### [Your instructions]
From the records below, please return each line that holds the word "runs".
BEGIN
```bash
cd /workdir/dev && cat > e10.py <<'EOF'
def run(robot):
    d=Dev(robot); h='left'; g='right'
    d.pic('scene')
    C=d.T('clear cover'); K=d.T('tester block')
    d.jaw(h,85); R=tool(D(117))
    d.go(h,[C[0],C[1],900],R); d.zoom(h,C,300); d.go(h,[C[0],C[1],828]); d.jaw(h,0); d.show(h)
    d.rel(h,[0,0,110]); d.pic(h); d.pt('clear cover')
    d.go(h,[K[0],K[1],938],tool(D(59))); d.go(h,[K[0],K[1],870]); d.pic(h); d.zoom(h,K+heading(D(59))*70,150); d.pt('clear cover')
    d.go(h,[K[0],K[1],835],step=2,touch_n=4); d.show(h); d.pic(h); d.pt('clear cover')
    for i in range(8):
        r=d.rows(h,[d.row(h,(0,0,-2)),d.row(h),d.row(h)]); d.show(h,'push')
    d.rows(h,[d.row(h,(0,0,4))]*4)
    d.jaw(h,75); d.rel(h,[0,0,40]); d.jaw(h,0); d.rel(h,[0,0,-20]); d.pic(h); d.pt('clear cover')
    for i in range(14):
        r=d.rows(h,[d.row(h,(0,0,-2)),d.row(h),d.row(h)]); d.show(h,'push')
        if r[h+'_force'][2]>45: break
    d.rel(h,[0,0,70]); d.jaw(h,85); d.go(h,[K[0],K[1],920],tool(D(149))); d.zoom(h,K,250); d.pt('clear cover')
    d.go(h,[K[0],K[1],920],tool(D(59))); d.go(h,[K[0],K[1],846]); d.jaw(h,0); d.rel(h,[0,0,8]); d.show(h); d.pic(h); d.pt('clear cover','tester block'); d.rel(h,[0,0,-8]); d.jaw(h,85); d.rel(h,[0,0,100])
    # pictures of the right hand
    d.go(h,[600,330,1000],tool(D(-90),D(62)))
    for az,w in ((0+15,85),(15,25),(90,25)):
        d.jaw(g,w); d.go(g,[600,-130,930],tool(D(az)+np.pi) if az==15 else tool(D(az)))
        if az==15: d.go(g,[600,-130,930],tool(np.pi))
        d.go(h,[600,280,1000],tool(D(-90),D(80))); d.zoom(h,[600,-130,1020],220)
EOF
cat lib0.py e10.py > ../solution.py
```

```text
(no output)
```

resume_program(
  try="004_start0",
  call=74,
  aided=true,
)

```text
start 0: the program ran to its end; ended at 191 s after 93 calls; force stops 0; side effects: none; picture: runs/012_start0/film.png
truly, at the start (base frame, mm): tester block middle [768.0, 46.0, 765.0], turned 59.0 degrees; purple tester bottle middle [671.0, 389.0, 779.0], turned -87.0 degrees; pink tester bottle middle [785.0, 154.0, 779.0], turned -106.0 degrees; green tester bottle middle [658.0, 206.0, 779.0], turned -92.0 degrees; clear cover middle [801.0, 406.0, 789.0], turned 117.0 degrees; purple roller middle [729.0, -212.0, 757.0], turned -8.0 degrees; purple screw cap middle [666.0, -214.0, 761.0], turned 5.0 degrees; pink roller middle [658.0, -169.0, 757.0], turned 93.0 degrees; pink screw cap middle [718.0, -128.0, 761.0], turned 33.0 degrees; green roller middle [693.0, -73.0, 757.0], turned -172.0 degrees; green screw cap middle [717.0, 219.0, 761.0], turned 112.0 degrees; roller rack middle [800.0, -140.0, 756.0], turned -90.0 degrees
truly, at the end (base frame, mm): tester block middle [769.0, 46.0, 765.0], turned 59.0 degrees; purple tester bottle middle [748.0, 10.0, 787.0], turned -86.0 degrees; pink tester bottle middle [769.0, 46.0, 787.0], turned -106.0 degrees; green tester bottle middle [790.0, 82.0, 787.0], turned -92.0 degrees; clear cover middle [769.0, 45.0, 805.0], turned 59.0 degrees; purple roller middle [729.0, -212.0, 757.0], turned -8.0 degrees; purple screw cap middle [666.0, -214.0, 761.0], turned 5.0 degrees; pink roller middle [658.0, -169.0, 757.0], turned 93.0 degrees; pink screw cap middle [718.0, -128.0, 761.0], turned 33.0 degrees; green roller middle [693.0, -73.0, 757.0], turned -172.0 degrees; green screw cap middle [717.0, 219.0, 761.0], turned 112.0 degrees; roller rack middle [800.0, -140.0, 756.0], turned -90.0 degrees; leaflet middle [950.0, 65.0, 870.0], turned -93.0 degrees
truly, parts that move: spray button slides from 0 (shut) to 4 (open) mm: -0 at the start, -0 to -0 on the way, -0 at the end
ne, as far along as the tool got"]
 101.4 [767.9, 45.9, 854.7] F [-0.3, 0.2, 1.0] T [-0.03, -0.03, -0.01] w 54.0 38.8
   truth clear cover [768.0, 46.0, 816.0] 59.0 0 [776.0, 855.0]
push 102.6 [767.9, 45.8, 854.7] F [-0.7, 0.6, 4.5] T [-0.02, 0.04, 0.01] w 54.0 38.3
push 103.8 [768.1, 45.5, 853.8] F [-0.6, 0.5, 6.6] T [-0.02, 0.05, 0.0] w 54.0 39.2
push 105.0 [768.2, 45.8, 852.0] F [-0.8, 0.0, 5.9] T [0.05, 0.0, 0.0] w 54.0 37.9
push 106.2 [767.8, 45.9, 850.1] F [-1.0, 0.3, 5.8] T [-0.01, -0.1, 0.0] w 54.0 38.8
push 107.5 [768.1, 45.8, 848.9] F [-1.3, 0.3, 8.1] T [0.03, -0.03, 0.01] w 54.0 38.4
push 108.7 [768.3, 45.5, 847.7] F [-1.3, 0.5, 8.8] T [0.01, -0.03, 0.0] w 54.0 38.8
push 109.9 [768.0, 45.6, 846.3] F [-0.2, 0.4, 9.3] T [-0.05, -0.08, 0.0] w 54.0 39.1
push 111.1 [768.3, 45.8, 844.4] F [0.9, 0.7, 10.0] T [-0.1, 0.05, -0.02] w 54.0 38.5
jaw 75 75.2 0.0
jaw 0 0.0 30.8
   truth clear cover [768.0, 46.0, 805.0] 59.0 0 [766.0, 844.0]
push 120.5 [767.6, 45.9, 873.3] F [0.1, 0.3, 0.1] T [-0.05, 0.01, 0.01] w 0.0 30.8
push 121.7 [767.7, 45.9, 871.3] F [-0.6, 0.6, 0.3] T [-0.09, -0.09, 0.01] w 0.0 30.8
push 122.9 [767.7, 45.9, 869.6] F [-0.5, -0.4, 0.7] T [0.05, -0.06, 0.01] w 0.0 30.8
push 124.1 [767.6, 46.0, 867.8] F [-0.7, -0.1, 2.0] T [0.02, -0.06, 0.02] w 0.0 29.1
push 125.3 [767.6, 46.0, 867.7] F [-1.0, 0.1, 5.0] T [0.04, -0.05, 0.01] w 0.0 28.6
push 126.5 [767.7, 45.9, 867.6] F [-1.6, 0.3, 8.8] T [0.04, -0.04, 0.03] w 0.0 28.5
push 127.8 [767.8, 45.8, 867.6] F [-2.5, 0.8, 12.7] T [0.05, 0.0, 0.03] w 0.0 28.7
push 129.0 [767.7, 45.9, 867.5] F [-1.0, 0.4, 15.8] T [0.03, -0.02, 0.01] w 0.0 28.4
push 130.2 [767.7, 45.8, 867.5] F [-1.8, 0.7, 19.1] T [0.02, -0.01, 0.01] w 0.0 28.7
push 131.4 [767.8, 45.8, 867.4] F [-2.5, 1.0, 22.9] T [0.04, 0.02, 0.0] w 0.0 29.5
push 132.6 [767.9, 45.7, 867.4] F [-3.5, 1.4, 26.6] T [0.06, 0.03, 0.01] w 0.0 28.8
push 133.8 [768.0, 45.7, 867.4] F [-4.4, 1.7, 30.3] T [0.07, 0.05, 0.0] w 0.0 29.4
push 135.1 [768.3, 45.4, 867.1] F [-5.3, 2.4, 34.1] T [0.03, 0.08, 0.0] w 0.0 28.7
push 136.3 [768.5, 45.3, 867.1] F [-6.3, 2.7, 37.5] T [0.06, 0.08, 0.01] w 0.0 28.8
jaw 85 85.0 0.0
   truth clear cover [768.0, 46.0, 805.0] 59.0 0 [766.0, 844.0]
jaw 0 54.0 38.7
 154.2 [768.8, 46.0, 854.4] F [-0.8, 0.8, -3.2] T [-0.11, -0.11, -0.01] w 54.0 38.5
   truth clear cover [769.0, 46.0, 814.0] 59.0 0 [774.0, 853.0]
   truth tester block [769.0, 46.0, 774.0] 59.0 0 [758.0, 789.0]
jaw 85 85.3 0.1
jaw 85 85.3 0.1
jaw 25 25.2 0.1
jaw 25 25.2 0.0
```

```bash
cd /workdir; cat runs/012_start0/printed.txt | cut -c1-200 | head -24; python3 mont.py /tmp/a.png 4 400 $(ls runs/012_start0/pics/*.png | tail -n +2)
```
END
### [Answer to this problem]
start 0: the program ran to its end; ended at 191 s after 93 calls; force stops 0; side effects: none; picture: runs/012_start0/film.png
cd /workdir; cat runs/012_start0/printed.txt | cut -c1-200 | head -24; python3 mont.py /tmp/a.png 4 400 $(ls runs/012_start0/pics/*.png | tail -n +2)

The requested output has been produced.